Indeed, Sweep It Into Space is a very cool album. As is typical, Lou Barlow writes and sings two of the album's dozen tunes and Murph's pure-Flinstonian drumming drives the record like a go-cart from Hell. Lou's songs here are as elegant as always. "Garden" is a mid-paced ballad with genteel guitar filigree giving it a '60 Brit feel in spots. And the album's closer, "You Wonder," is a strangely excellent answer to the question -- "How would Blue Oyster Cult handle a country tune?"

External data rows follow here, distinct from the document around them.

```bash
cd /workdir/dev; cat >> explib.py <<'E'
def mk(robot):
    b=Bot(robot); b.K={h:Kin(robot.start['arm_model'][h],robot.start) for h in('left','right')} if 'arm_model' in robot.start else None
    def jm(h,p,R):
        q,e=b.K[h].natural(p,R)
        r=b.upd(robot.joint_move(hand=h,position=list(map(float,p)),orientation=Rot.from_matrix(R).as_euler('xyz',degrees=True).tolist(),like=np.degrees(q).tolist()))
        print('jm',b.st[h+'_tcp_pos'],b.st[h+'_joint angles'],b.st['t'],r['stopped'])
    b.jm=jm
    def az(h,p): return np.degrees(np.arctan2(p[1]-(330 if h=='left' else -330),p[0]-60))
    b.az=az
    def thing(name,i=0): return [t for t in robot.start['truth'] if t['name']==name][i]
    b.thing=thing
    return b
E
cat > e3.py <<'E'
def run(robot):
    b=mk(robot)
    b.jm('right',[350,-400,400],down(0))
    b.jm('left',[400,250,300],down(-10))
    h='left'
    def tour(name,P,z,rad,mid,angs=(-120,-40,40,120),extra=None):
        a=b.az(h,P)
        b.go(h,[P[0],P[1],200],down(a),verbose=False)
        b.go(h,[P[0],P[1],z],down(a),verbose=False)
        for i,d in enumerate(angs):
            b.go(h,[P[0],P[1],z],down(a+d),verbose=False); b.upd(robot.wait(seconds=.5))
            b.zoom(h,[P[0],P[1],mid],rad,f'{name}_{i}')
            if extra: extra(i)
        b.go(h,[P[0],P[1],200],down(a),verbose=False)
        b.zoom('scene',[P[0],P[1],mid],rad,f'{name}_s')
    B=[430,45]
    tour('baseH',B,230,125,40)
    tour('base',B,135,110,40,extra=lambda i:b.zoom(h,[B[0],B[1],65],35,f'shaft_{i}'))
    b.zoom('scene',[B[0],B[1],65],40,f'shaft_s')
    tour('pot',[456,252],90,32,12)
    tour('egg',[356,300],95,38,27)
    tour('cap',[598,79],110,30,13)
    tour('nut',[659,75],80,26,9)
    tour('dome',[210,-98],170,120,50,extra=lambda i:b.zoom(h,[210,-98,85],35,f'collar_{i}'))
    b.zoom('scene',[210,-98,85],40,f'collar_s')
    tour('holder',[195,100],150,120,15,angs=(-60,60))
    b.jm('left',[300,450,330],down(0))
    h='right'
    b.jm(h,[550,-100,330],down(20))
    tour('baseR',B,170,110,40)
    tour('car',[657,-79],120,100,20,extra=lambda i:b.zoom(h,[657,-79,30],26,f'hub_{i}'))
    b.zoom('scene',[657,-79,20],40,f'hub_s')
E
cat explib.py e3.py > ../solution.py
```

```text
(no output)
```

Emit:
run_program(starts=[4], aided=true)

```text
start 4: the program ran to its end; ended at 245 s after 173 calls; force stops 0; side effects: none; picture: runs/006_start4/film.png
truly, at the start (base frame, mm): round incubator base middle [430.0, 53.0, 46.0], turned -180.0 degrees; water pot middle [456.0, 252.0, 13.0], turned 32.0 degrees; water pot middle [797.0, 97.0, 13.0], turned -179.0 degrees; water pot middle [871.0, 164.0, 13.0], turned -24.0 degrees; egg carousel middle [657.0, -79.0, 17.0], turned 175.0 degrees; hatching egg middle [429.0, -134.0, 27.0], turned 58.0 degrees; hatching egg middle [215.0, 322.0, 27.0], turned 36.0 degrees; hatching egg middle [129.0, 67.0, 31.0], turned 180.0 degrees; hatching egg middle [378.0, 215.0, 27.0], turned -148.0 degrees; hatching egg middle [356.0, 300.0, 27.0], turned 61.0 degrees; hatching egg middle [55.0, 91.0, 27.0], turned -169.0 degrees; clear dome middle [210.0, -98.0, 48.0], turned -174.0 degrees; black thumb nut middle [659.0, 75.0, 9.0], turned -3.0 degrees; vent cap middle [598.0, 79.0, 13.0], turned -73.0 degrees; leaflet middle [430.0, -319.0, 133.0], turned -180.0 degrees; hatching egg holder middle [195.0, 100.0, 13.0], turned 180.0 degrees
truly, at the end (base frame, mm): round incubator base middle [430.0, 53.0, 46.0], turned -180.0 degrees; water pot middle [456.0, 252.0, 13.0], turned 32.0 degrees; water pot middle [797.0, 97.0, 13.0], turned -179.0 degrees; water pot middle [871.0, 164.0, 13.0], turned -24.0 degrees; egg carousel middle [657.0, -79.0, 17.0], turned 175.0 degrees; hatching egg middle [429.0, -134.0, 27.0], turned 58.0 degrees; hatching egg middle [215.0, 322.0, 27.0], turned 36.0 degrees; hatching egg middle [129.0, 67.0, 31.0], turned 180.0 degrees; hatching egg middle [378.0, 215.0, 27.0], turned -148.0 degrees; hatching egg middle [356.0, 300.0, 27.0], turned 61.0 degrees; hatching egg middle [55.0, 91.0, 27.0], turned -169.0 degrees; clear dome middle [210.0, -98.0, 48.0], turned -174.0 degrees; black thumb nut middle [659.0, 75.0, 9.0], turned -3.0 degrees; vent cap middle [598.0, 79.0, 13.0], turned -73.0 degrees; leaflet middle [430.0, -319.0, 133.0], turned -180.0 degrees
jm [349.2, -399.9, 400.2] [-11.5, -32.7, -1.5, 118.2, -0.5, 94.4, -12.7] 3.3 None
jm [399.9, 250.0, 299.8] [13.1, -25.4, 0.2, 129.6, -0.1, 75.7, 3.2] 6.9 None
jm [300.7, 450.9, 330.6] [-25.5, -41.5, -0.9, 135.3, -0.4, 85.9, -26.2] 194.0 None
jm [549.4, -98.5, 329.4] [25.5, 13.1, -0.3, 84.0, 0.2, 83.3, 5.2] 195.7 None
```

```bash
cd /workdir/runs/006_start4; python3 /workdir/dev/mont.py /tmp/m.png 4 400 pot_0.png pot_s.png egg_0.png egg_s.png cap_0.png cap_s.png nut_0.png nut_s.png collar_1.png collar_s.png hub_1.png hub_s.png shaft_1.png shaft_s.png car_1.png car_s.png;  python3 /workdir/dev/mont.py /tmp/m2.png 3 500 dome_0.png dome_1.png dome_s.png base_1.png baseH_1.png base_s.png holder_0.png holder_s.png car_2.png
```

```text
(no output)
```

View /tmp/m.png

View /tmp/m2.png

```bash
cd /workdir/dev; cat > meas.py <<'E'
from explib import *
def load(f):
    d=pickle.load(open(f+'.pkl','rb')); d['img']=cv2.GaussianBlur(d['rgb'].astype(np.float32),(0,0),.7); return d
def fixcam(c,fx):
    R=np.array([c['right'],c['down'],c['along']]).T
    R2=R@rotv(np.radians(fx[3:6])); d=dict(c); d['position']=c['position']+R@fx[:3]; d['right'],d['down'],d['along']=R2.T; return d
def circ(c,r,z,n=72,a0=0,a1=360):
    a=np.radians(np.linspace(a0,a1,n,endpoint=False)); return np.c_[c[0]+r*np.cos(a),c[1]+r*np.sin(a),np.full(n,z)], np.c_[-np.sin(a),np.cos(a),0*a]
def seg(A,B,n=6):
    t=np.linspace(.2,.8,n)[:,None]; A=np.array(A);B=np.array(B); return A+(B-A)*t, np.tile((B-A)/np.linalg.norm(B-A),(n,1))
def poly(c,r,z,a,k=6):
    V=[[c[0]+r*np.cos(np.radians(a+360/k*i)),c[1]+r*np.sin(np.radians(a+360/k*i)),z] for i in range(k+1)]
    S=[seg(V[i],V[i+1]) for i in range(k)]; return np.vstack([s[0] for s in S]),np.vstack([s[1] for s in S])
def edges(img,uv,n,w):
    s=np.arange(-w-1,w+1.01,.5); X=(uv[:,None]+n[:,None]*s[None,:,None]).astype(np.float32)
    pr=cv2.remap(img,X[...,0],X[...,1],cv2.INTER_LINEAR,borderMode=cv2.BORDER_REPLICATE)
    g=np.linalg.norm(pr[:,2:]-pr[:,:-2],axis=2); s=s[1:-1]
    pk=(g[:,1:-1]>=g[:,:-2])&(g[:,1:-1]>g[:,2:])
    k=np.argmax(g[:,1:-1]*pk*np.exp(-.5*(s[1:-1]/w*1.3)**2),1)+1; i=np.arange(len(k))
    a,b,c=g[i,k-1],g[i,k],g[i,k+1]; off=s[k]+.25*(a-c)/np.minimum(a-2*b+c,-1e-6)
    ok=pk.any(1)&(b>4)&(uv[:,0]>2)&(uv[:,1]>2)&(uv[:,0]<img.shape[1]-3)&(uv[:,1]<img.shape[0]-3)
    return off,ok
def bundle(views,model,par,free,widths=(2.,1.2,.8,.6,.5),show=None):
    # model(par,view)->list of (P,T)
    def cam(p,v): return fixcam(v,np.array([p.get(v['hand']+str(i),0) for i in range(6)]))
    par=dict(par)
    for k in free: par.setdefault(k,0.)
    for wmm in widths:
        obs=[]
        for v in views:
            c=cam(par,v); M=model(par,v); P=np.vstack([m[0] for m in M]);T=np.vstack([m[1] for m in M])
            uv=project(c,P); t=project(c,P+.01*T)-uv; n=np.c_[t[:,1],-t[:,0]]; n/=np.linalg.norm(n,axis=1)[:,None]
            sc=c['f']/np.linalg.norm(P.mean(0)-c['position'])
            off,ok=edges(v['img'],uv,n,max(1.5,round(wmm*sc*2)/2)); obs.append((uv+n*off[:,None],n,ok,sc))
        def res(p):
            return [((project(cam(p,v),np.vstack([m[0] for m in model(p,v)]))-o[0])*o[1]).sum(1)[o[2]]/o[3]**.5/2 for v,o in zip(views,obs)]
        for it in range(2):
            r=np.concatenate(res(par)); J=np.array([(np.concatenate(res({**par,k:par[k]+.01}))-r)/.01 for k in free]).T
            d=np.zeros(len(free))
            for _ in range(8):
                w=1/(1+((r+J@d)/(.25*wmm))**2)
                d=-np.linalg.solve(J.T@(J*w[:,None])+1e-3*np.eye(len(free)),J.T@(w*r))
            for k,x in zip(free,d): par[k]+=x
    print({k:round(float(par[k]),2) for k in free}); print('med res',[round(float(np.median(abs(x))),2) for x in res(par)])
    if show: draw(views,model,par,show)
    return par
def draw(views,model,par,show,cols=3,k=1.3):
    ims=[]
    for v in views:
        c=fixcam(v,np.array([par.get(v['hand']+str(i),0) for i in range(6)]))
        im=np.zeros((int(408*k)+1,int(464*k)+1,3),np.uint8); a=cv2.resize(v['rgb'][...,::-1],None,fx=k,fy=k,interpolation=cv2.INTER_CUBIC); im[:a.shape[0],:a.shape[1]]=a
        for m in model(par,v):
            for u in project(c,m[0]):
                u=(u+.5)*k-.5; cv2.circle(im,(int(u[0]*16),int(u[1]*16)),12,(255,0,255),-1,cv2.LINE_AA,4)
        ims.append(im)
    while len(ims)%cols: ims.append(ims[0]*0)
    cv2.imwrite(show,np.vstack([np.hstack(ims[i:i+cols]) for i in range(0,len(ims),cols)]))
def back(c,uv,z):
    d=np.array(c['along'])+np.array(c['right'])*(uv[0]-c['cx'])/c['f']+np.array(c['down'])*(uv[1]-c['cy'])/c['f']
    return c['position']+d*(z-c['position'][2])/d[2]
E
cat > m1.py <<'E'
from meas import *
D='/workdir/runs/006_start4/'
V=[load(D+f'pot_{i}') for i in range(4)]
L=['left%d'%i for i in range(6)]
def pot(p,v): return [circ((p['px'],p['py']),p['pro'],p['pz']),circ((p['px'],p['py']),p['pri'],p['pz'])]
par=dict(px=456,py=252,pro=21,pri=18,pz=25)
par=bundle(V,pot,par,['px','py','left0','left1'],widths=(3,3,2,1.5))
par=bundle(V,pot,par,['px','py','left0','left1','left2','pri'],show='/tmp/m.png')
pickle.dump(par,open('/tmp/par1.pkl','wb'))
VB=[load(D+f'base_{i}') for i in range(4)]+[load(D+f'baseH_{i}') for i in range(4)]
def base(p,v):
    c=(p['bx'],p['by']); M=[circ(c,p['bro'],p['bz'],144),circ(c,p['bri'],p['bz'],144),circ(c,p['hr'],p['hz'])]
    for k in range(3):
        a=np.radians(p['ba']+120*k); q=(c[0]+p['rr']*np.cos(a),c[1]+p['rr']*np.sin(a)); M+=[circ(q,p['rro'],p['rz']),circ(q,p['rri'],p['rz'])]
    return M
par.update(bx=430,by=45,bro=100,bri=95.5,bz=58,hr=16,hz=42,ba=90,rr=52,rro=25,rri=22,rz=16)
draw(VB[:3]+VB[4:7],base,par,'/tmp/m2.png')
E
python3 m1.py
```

J's tracks flow and flower in the different directions he often follows. Some are guitar howlers, like “I Met the Stones,” with a string sound midway between Hendrix and Asheton. Some are power ballads, like “And Me,” its lyrics atomized in a manner invented by Mascis, then famously borrowed by Kurt Cobain. And there are anomalies, like “Take It Back,” which starts with a blue-beat rhythm putting one in mind of Keith Richards' Jamaican explorations (at least for a little bit.)

But there are very few moments where you wouldn't know you were hearing Dinosaur Jr.. in blindfolded needle drop. They have a signature sound as sure as the Stooges or Sonic Youth or Discharge ever did. They continue to expand their personal universe with Sweep It Into Space, without ever losing their central core. So if you ever do find yourself swept into space (hey, who knows?), I just hope these tunes are on your playlist.